The Irish Penal Reform Trust commended the prison's design as "a model for new Irish prisons". However, its director, Dr Ian O'Donnell, said there was a need for serious debate about the extent to which there was a continued need to expand the penal system.
"It is difficult to understand why, at a time when crime rates are declining steeply, the Government is forging ahead with the biggest prison building programme in the history of the State. The key to reducing overcrowding and poor prison conditions is to reduce the flow of petty offenders into custody, not to warehouse them in ever-increasing numbers."
The Probation and Welfare Officers' branch of the trade union IMPACT said the appointment of one probation and welfare officer to work with the prison's 80 inmates was wholly inadequate. Four officers would be needed to develop programmes on alcoholism, drug addiction, offending and aftercare, its press relations officer, Mr Patrick O'Dea, said.

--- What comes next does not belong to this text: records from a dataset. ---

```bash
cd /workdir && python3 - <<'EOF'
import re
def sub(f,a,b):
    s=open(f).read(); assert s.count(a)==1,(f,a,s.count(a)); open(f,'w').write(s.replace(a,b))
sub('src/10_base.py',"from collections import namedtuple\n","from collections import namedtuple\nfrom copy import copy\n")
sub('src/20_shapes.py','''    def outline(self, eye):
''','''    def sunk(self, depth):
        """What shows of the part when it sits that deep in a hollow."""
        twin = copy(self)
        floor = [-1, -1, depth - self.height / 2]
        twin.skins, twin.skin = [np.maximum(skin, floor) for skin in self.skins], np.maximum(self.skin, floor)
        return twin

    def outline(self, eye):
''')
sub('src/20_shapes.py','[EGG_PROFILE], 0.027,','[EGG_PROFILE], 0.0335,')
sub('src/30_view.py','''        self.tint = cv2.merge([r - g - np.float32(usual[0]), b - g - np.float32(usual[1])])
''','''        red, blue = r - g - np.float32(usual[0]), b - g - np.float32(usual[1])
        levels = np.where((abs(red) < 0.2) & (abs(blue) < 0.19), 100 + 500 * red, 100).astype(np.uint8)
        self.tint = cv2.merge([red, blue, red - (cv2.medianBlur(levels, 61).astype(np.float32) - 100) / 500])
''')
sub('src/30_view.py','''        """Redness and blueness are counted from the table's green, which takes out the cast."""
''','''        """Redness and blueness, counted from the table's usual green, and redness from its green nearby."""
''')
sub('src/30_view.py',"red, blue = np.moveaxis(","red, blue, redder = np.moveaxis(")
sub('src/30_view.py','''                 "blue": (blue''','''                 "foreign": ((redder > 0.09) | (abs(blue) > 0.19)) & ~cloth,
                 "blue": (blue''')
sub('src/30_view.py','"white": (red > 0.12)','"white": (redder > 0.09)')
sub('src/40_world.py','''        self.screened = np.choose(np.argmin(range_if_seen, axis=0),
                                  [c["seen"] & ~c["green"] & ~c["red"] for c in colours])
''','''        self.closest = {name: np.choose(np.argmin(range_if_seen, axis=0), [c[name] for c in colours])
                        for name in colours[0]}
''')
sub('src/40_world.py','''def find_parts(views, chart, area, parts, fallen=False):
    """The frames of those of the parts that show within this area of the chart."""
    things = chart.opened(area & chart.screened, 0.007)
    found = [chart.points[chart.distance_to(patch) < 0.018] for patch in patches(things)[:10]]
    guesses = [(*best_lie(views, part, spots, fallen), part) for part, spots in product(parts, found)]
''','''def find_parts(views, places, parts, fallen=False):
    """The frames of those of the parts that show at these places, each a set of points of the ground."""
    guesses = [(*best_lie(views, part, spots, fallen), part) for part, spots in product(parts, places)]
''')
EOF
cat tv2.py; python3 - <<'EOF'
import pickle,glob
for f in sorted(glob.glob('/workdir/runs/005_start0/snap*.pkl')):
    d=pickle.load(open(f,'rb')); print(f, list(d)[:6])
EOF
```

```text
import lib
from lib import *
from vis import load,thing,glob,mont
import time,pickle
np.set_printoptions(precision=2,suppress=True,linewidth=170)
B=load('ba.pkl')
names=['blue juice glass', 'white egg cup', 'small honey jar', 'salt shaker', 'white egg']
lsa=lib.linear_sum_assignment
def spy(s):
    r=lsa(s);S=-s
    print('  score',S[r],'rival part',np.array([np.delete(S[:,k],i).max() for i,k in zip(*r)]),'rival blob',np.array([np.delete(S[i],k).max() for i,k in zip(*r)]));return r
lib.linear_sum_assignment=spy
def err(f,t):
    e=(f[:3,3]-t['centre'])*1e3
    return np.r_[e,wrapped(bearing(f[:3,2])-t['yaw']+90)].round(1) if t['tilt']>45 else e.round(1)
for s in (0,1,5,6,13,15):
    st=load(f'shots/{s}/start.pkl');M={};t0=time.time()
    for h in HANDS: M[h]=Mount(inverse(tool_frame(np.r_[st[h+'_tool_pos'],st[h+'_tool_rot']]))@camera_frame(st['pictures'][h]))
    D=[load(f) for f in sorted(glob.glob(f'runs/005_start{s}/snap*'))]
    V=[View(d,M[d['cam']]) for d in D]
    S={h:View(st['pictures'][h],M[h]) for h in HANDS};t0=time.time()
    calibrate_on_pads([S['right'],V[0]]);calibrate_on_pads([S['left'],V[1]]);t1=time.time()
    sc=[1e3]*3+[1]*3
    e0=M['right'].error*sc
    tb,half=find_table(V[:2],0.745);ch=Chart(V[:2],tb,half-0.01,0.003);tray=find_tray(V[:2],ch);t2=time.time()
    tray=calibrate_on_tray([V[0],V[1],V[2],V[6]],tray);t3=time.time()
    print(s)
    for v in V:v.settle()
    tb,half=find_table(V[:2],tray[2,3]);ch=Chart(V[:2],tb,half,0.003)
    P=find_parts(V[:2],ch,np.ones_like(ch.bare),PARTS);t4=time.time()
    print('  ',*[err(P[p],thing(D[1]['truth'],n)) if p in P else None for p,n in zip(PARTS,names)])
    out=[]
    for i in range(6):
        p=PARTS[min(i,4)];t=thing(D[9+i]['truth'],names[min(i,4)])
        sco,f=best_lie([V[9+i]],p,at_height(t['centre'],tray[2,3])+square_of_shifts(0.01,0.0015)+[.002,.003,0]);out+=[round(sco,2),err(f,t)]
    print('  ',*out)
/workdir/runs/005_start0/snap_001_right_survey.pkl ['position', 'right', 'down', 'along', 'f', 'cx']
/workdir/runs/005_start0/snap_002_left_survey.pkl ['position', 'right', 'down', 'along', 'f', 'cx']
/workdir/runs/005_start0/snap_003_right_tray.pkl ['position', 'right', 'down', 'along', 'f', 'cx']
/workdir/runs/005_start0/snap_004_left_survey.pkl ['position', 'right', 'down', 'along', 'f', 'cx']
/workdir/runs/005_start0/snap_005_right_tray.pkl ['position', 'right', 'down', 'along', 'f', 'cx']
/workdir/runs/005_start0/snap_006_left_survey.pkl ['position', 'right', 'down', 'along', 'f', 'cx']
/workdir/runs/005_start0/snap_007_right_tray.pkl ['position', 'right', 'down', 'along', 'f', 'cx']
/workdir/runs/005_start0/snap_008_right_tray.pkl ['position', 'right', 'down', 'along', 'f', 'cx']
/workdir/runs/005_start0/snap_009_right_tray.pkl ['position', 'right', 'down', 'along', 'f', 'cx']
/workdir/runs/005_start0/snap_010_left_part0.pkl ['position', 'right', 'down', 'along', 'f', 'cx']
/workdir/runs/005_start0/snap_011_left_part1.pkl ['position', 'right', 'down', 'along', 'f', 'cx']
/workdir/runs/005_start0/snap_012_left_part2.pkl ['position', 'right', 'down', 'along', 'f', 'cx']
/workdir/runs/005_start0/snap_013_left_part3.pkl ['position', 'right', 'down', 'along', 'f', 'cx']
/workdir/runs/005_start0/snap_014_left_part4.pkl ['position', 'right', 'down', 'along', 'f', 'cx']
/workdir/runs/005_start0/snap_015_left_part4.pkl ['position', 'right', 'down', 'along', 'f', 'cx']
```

The governor of Mountjoy Prison has harshly criticised the Government's decision to spend millions on millennium celebrations while allocating little if any resources to other more needy causes.
Mr John Lonergan said the latest information he had was that the State was setting aside £30 million for millennium entertainment. "I question how any society could spend that kind of money on entertainment when other areas need resources. The argument is put forward all the time that we have no resources but we seem to have our priorities wrong. It seems there are resources for things we don't need," he said.
He pointed to the huge benefit such a sum would be to Mountjoy Prison, which has just one psychologist visiting two days a week to attend to 770 men, many of whom have behavioural problems.
Mr Lonergan was speaking in Galway at a seminar on Attention Deficit Hyperactive Disorder (ADHD).